Context is important, both in text and in real-life encounters. Even if you were dangerous in general, i.e., a potential mugger or rapist, you would not be an immediate threat to me while standing in line at an amusement park, or in the break room at work during business hours, or in the supermarket produce department. If you were to approach me and I did not want to get to know you better, I would feel comfortable turning you away in a polite manner. I would easily be able to step away from you if you intruded on my space, and I would easily be able to summon help if you became creepy. I would not feel trapped and alone, hence I would not react out of panic.
However, if I am alone, or if my exit is blocked, or if I am in a crowded situation where I cannot move away from you, then I am not going to feel particularly comfortable or friendly towards you if you invade my space or gives me a creepy vibe.
Sure, if you are a homicidal maniac hell-bent on doing harm, then by definition I am not safe in any space with you.
I have been fortunate enough never to have encountered a homicidal maniac.
However, I have encountered purse snatchers, creepy guys, and strangers who have touched me inappropriately.

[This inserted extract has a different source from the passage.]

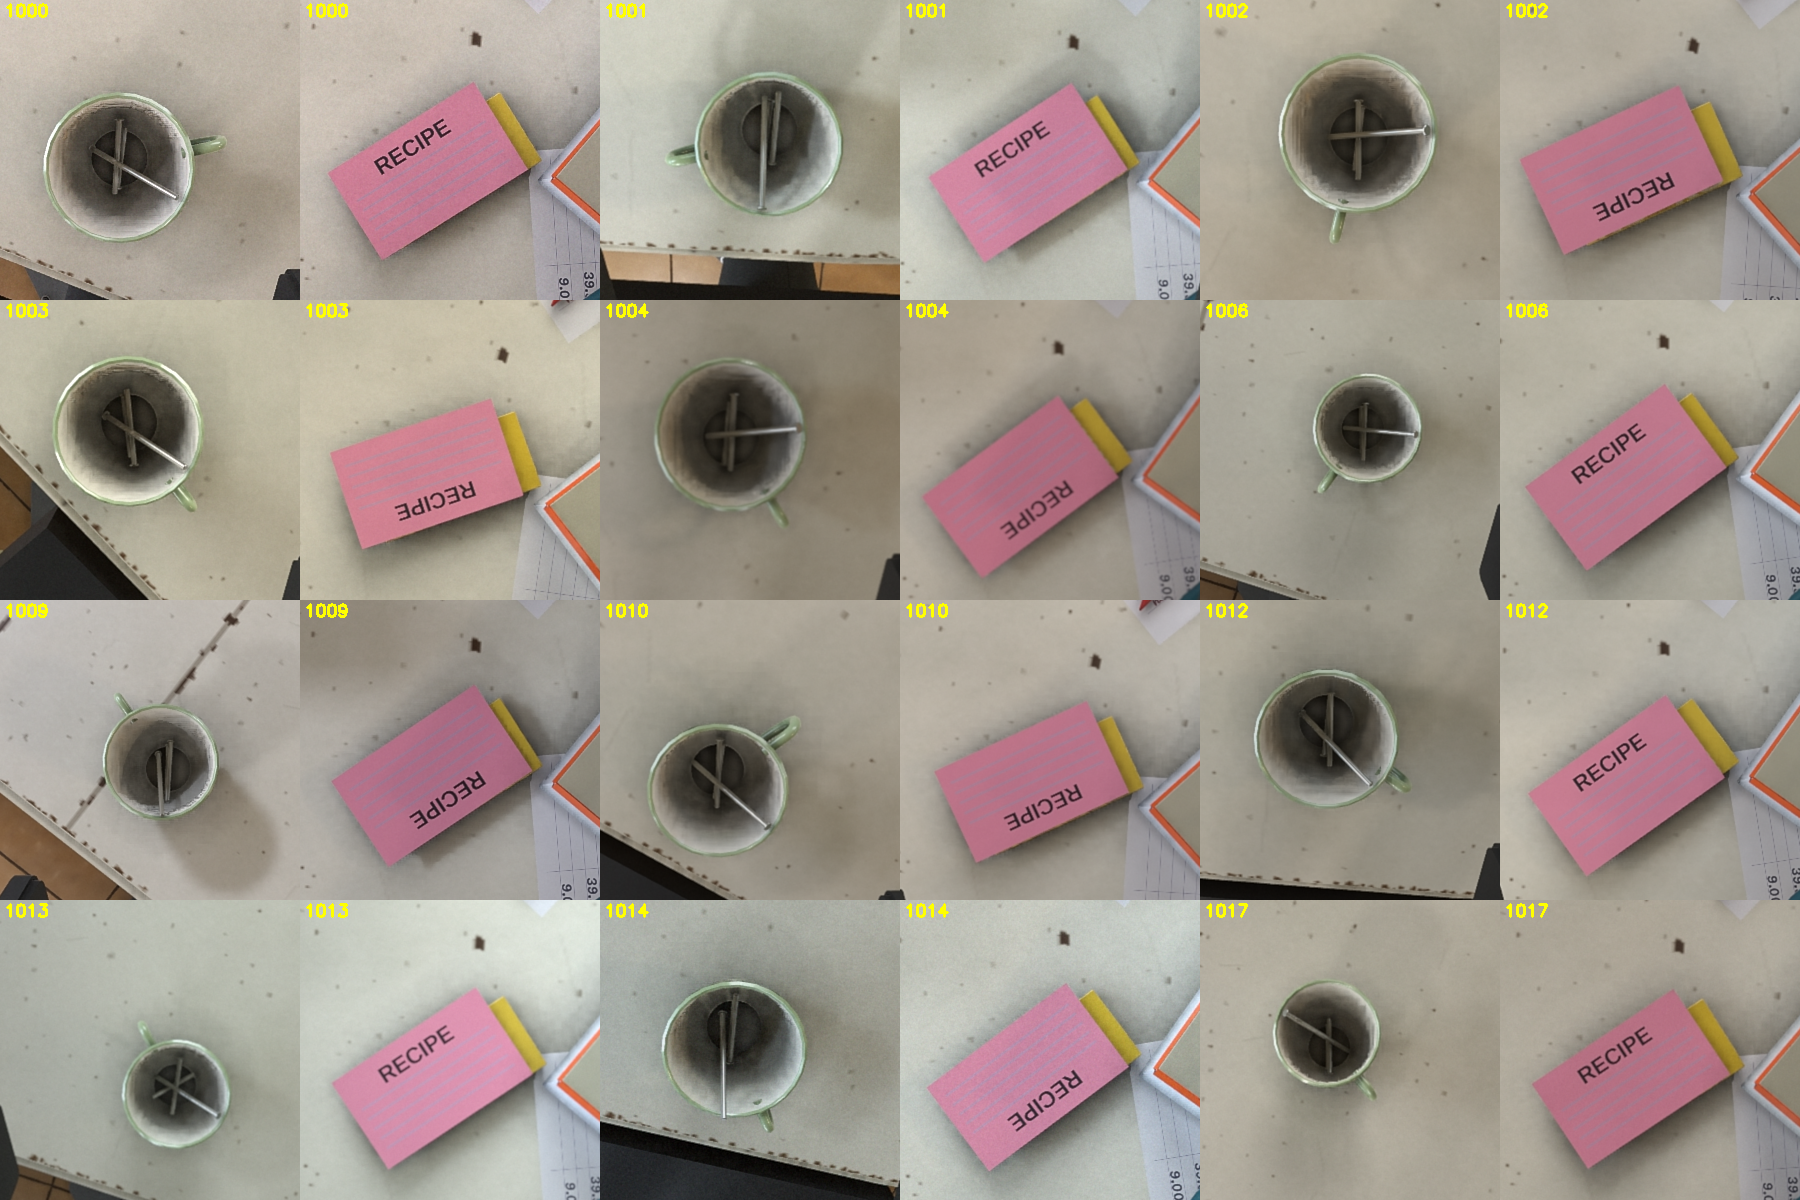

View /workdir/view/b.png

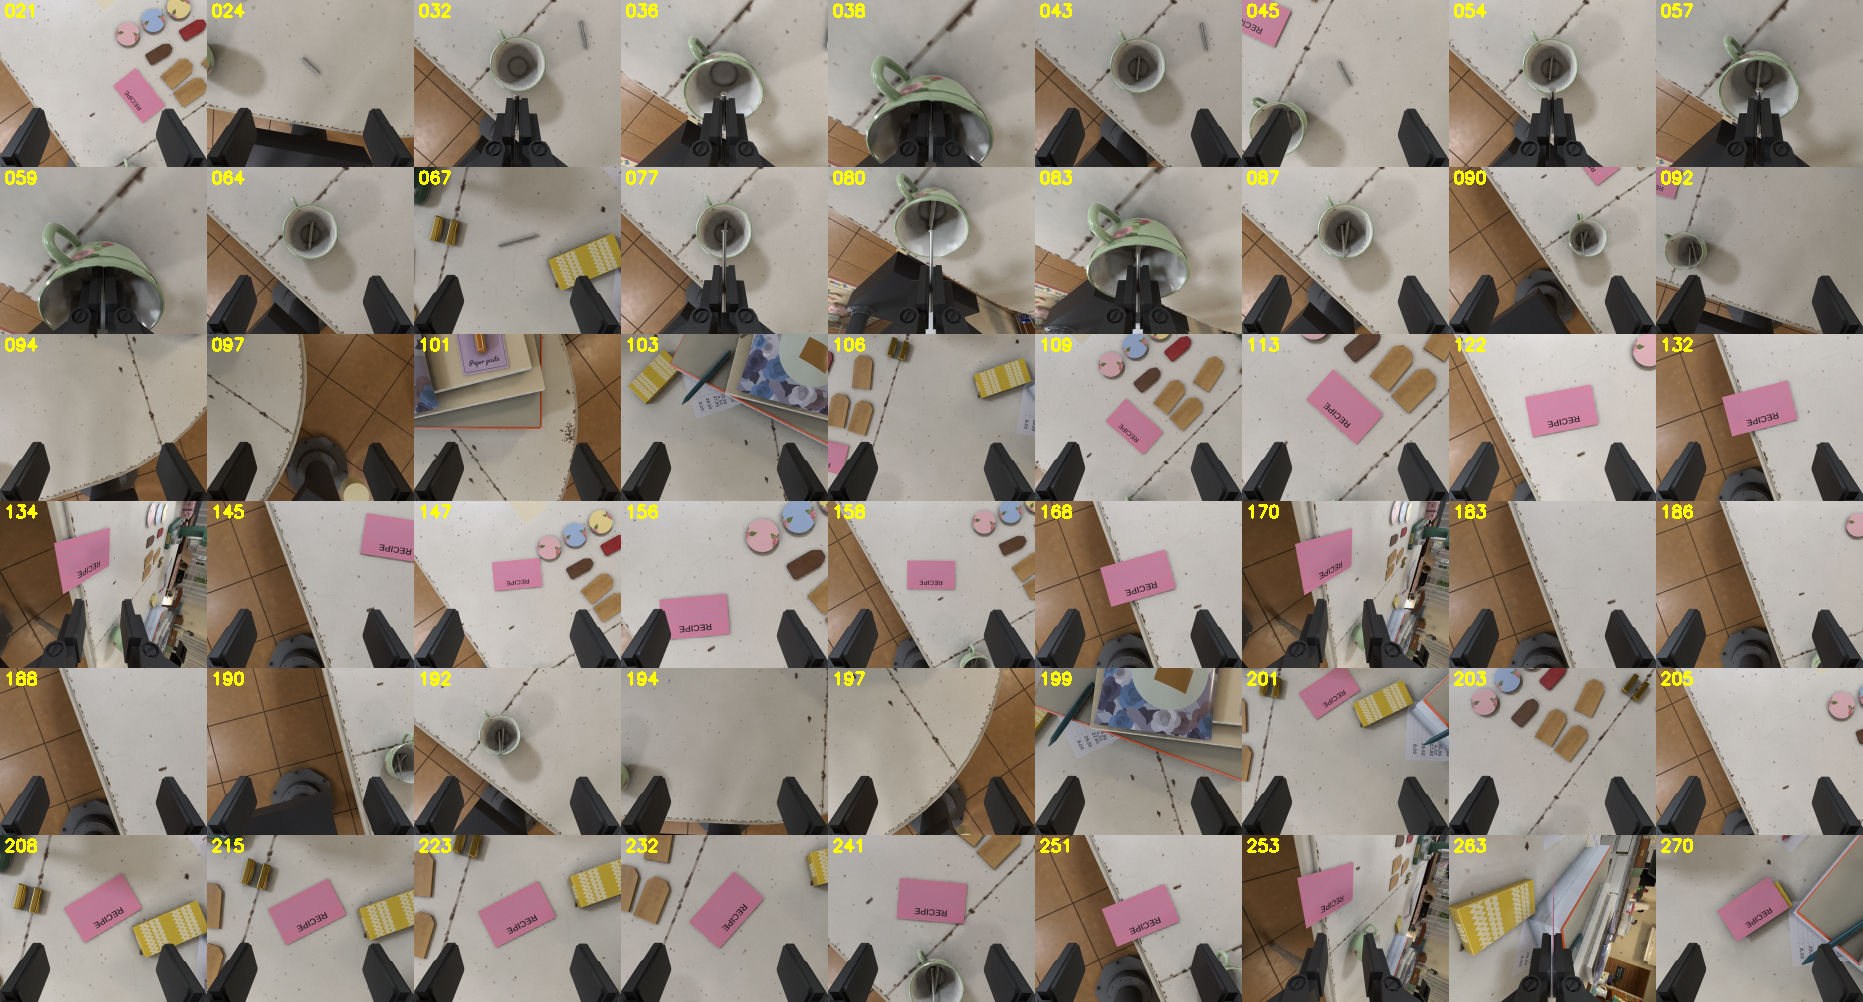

Try this analogy: "When deciding whether to buy jewelry, first ask yourself: If I were a petty thief, would a jeweler be safe with me in this space?" Sure, a jeweler knows that no matter how many locks and security cameras he has in his store, he is not going to be safe from a determined jewel thief. But he is a lot safer selling his diamonds there than in a dark alley, or while standing on a crowded subway, or in a deserted lobby late at night.
If a jeweler were carrying a suitcase full of diamonds through such a space, he certainly would not stop to transact a sale with a stranger who approaches him uninvited.